By Mehak Bajpai, G S Bajpai
“The prosecution has failed to prove the case” — a statement such as this does not surprise anyone now. It was heard very recently in the Special NIA Court’s verdict in the Samjhauta Express case. The court made its remark while acquitting the four accused of bombing a train years ago — an attack that killed 68 people.
The so-called “failure of prosecution” has been in the news of late in the context of other widely-publicised cases in which the accused were acquitted. These include the Aarushi murder case, the Suhaib Illyasi case and the Hashimpura case. The session’s court decision, in 2015, to acquit 16 policemen for killing 42 persons in Meerut’s Hashimpura area was overturned by the Delhi High Court last year. In the 2G spectrum case, high-profile politicians, including former Union minister A Raja, were acquitted because the prosecution could not produce credible evidence against them. Ankush Maruti Shinde vs. State of Maharashtra highlighted the flaws in investigation, which led to six members of a nomadic tribe receiving death sentences by a session’s court in Maharashtra — the SC upheld the sentences in 2009 but overturned them in March. These cases indicate that all is not well with the country’s prosecuting system.
The prosecuting agency is one of the most underrated institutions in the country, despite its crucial role. It is beset by a few fundamental problems. For instance, the agency has an inevitable role-confusion. Two theories are in vogue in this respect. Ideally, prosecution is directed towards seeking truth and justice, and not necessarily towards seeking conviction. This means that the prosecution will present a case, including evidence, in a manner that ensures that the cause of justice is upheld, irrespective who gains or loses. In contrast, the conviction-seeking theory of prosecution measures the success of the agency in terms of the convictions it is able to secure.
Such confusion persists even in the rulings of the apex court.
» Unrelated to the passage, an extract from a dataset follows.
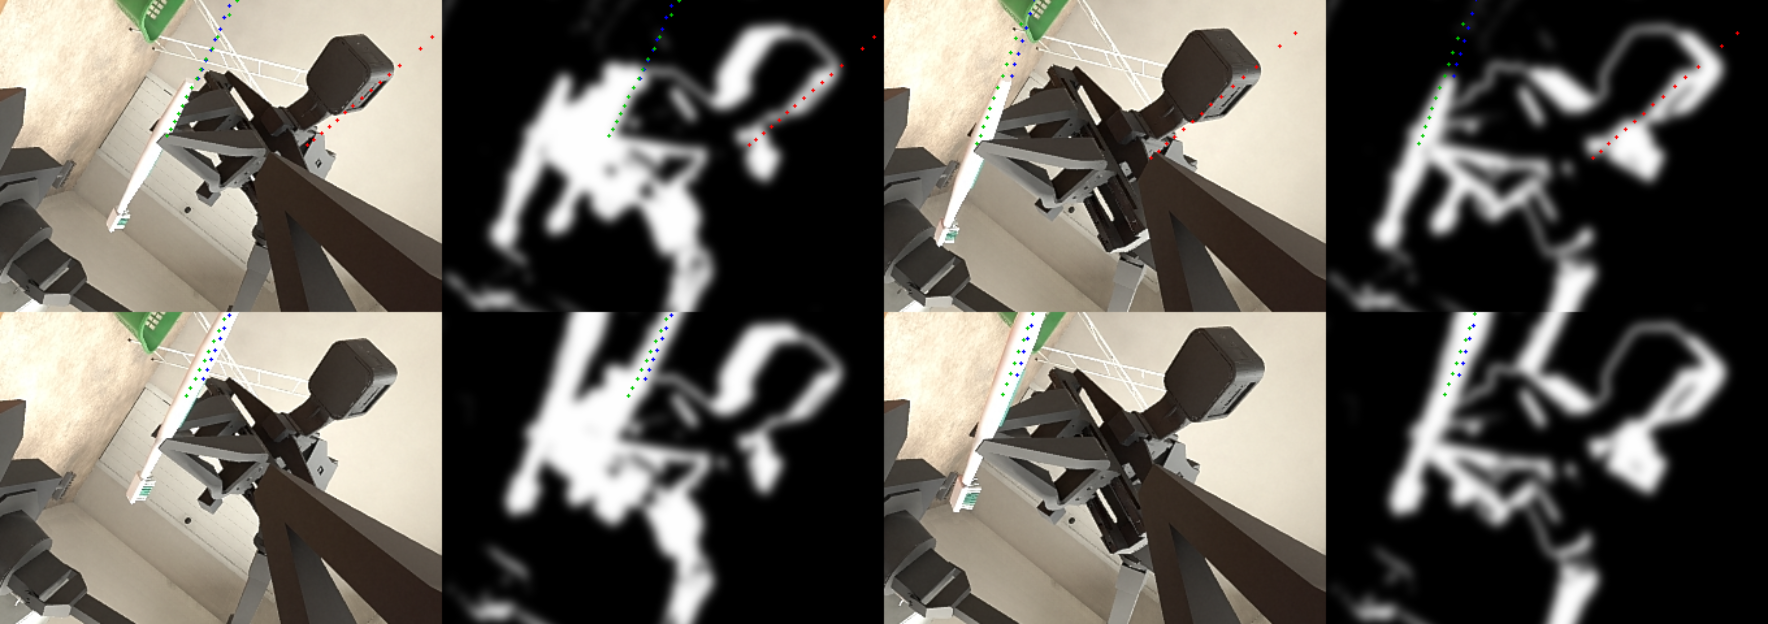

For instance, in the Kishan Bhai case, the Court said that every acquittal should be understood as a failure of the justice delivery system. But the SC also held that every acquittal would mean an innocent person was wrongly prosecuted.
If the latter view is correct, then one should not worry about the acquittals in the Samjhauta Express or Hashimpura. The need, however, is to understand the nature of the acquittal or conviction. We are of the view that all acquittals should not be treated as a failure of the prosecution. The purpose of justice can be achieved, even when there is an acquittal. An undeserved conviction will not do the cause of justice any good. This issue came up recently at a national-level conference of prosecutors in Bhopal.
There is a structural disjunction in the functioning of the agency of prosecution. Before the introduction of the new Criminal Procedure Code in 1973, the prosecution department was a part of the police department. The prosecutor was a key consultant who advised the police during investigation and guided them in filing the final report. Subsequently, the prosecution department became independent and was placed under an authority called the Directorate of Prosecution, which in most states is often headed by a police officer. Research shows that the separation of the prosecuting agency from the police department has drastically impacted the quality of investigation. Botched-up and shoddy investigation by the police results in a weak case with the prosecution — and eventually before the court.
Several external constraints are also responsible for the failure of the prosecuting agency. The career of a prosecutor does not promise much vertical growth and the service conditions are not geared towards attracting the best legal talent to this department. Despite the country having 27 national law schools, young legal professionals do not find the department an attractive career option. The department remains a low priority area for state governments.
The functioning and success of the prosecuting agency also depends on coordination between different agencies. Apart from the police, a prosecutor also depends on forensic reports, which are, very often, hugely delayed — this works to the detriment of a rigorous investigation. Moreover, witnesses turn hostile regularly. A prosecutor does not have any authority to guarantee safety and security to witnesses or assure them financial assistance. Such matters are controlled by other agencies.
The prosecutor also suffers from a lack of autonomy. This is unlike several European countries, where the prosecuting agency has considerable powers, including more say in the framing of chargesheets. Under Section 321 of the CRPC, the prosecutor can withdraw from a case in certain situations — actually such withdrawal is often guided by political considerations.
All this calls for a professionally-managed system of prosecution by creating a regular cadre of prosecutors. CrPC’s Section 25A — it states that “state government may establish a Directorate of Prosecution consisting of a Director of Prosecution and as many Deputy Directors of Prosecution as it thinks fit” — should be implemented in its true spirit. The states should ensure that the agency is headed by prosecutors — not police officers. Contractual appointments to the post of prosecutors needs to be done away with. The role of prosecution needs to be widened and conceived as not only an agency, which represents the victim but also someone who would provide a host of services to the crime victims at the pre-trial stages. This transformation of prosecution will make it a victim-friendly institution, which the country urgently requires.